Interview mit Professor Thomas Neumuth
Vor allem in der Notfallmedizin versprechen sich Spezialisten einen Vorteil durch die den 5G-Mobilfunkstandard. Was sich durch das schnelle Datennetz ändert und wie sich die Versorgung von Notfallpatienten verbessern kann, das haben wir Professor Thomas Neumuth von der Universität Leipzig gefragt. Er leitet das Forschungsprojekt MOMENTUM (Mobile Medizintechnik für die integrierte Notfallversorgung und Unfallmedizin) am Innovationszentrum für computerassistierte Chirurgie (ICCAS) an der Uni Leipzig.
Wo gibt es in der Notfallmedizin Potential für Verbesserung?

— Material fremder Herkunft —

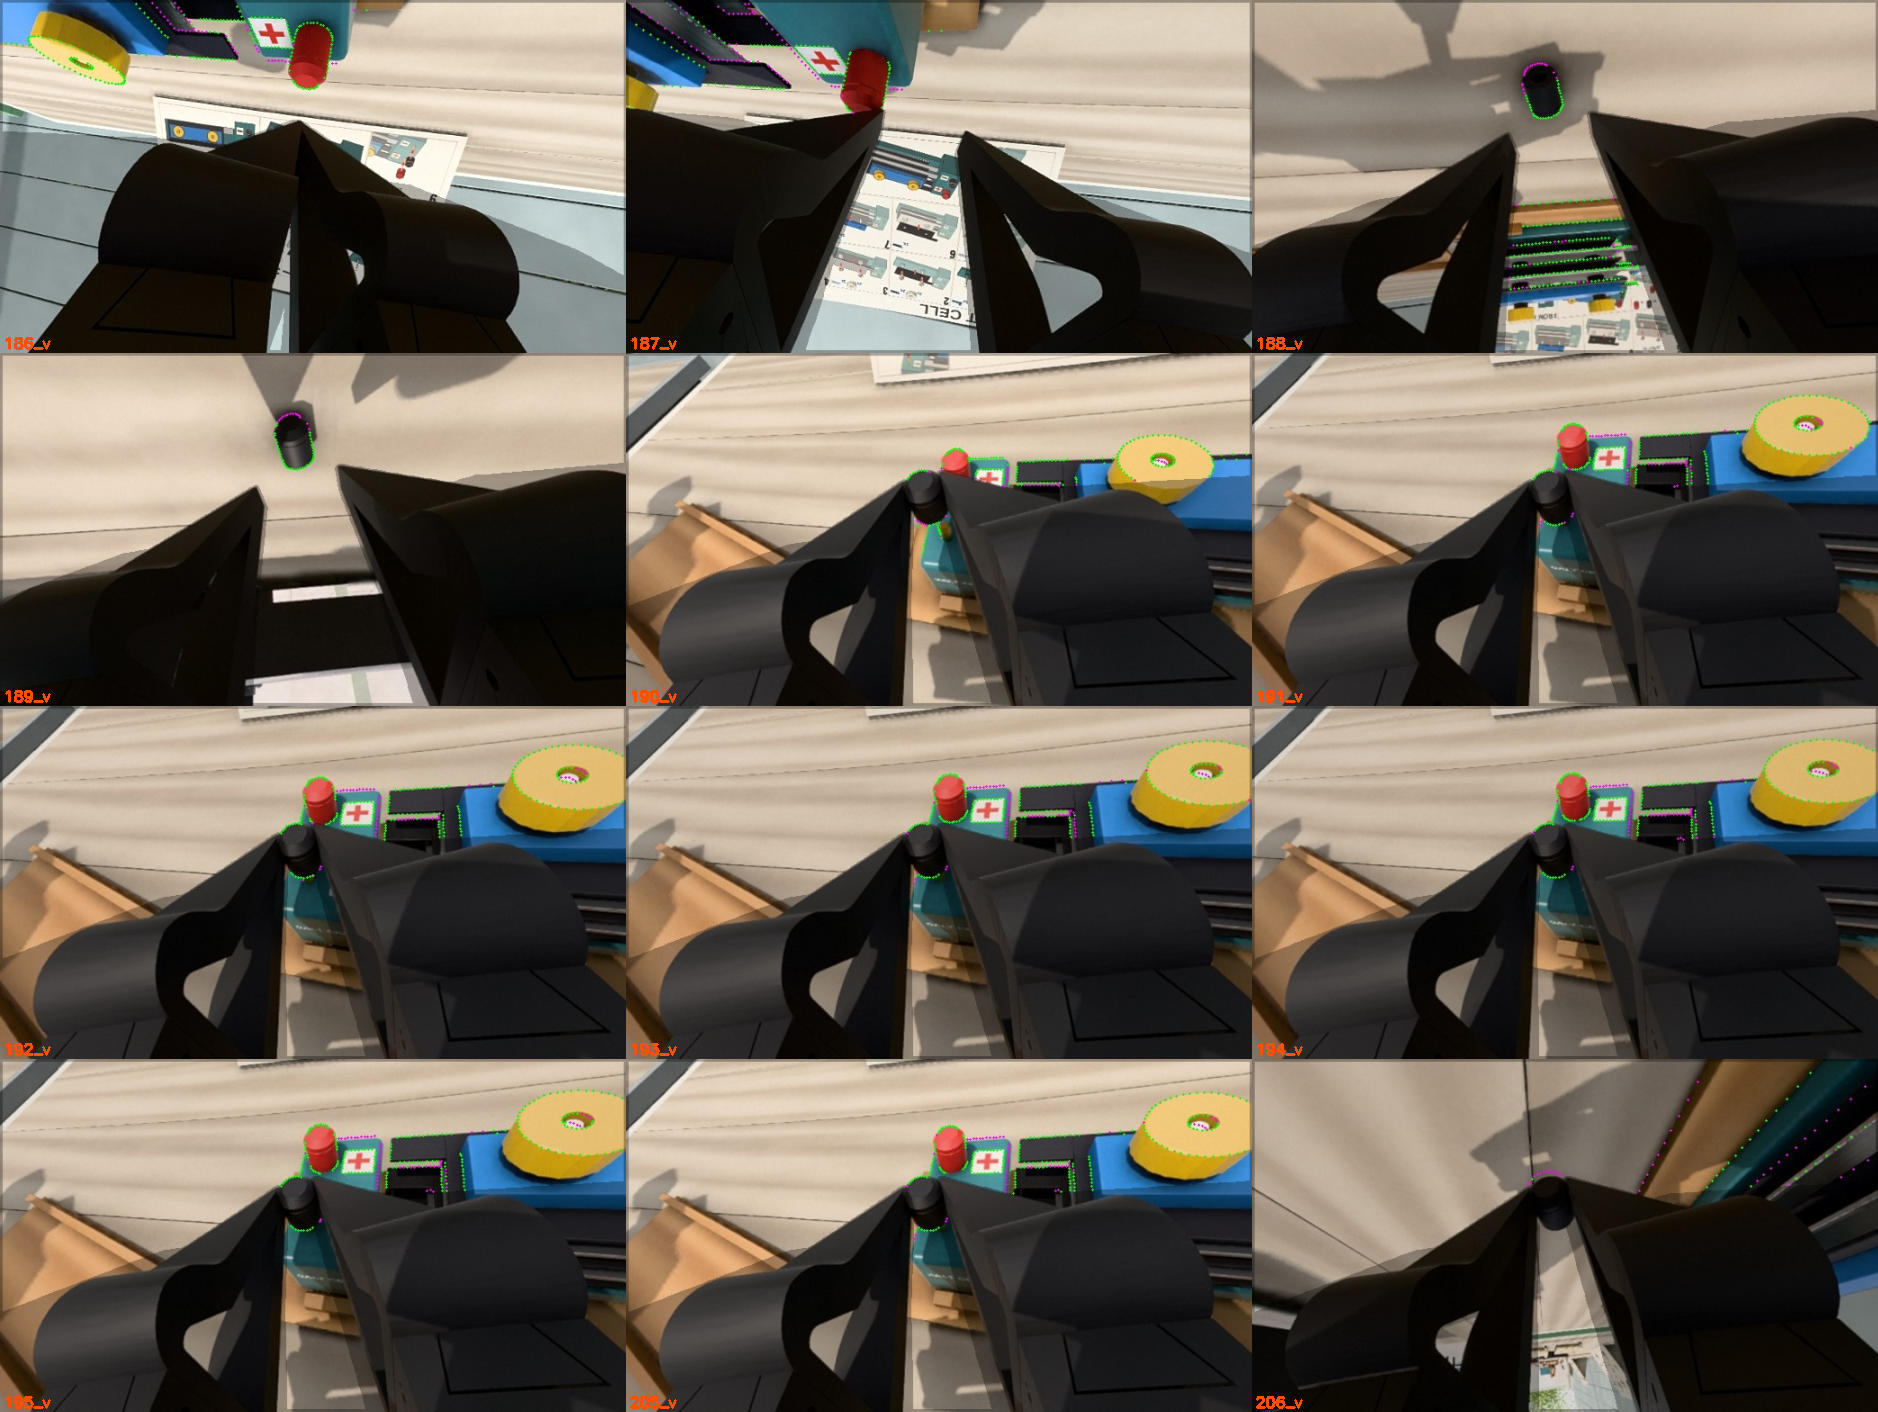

Aus technischer Sicht gibt es in der Notfallmedizin zurzeit zwei große Potentiale für Verbesserungen: Erstens die Mobilisierung von medizintechnischen Ressourcen für die Diagnostik. Diese Geräte sind heute häufig ortsgebunden, weil sie zum Teil sehr groß oder schwer sind. Sie stehen in den Notaufnahmen oder in den spezialisierten Abteilungen in den Krankenhäusern. Das hat zur Folge, dass einige Untersuchungen nicht vor Ort durch den Notfallmediziner durchgeführt werden können, sondern der Patient dazu erst in Krankenhaus gebracht werden muss. Zum Beispiel die Untersuchung, ob nach einem Autounfall ein Lungenschaden vorliegt. Das ist ein Problem, dass die Untersuchung nicht dort stattfinden kann, wo der Unfall passiert ist und die Information aufgenommen werden sollte, bevor über die Weiterbehandlung entschieden wird. Der zweite wichtige Punkt ist die digitale Informationsweiterleitung und Kommunikation. Hier geht es darum, dass Informationen über den Patienten, die seinen Zustand und seine Parameter betreffen, bereits vor dem Patienten im Krankenhaus eintreffen sollten. Ziel ist es, dass dort die notwendigen Ressourcen und die richtigen Mitarbeiter mobilisiert werden und bereitstehen, wenn der Patient in Krankenhaus kommt. Es gibt durchaus noch Verbesserungspotential bei der Weiterleitung der Informationen, hier kann die Digitalisierung einen großen Beitrag leisten.
Welche Rolle spielt die schnelle Datenübertragung durch 5G?
5G ist eine Schlüsseltechnologie zur Realisierung schneller und hochvolumiger Datenverbindungen in der Notfallmedizin. Will man Diagnostikfunktionen aus dem Krankenhaus mobil am Unfallort nutzen, wird eine hohe Rechenleistung und die Datenübertragung in Echtzeit benötigt. Für diese Anwendungen ist 5G, die Technologie, die das ermöglichen wird. Außerdem hat 5G dann Vorteile, wenn es darum geht eine einheitliche Infrastruktur zu nutzen. Momentan sind viele Überwachungsgeräte im Krankenhaus über WLAN angebunden. Sobald aber der Patient den WLAN-Bereich verlässt, wenn er zum Beispiel in den Park geht, dann können seine Daten, wie zum Beispiel der Herzschlag, nicht mehr überwacht werden. Hier wäre eine einheitliche Infrastruktur hilfreich, die die Mobilität der Patienten unterstützt.
Wo liegen die Herausforderungen?
Die aktuelle Herausforderung liegt in der Infrastrukturentwicklung, konkret in der 5G-Verfügbarkeit in Städten und auf dem Land. Außerdem kommen mit der Umstellung auf die neue Technologie auch hohe Investitionskosten auf die Rettungsdienste zu.
Welche ersten Ergebnisse gibt es in dem MOMENTUM-Projekt?
Im Rahmen des MOMENTUM-Projektes haben wir die Voruntersuchungen abgeschlossen und den ersten 5G-Rettungswagen entworfen. Dieser Rettungswagen wird zurzeit gebaut und ab der zweiten Jahreshälfte für Tests zur Verfügung stehen.
Wie wird die Vernetzung von Medizingeräten künftig die Patientenversorgung verändern?
Die Patientenversorgung wird in Zukunft durch die vernetzten Medizingeräte mobiler werden. Vor allem durch die Verfügbarkeit von hohen Bandbreiten und gleichzeitig garantierter Qualität der Datenübertragung, wird Untersuchungen ermöglichen, die bisher nur im Krankenhaus gemacht werden konnten. Die Untersuchungen können so in die Peripherie verlagert werden, in Arztpraxen, in die Wohnung des Patienten oder zum Unfallort. Dadurch kann die Versorgung zeitnah beginnen und so dem Patienten schneller geholfen werden.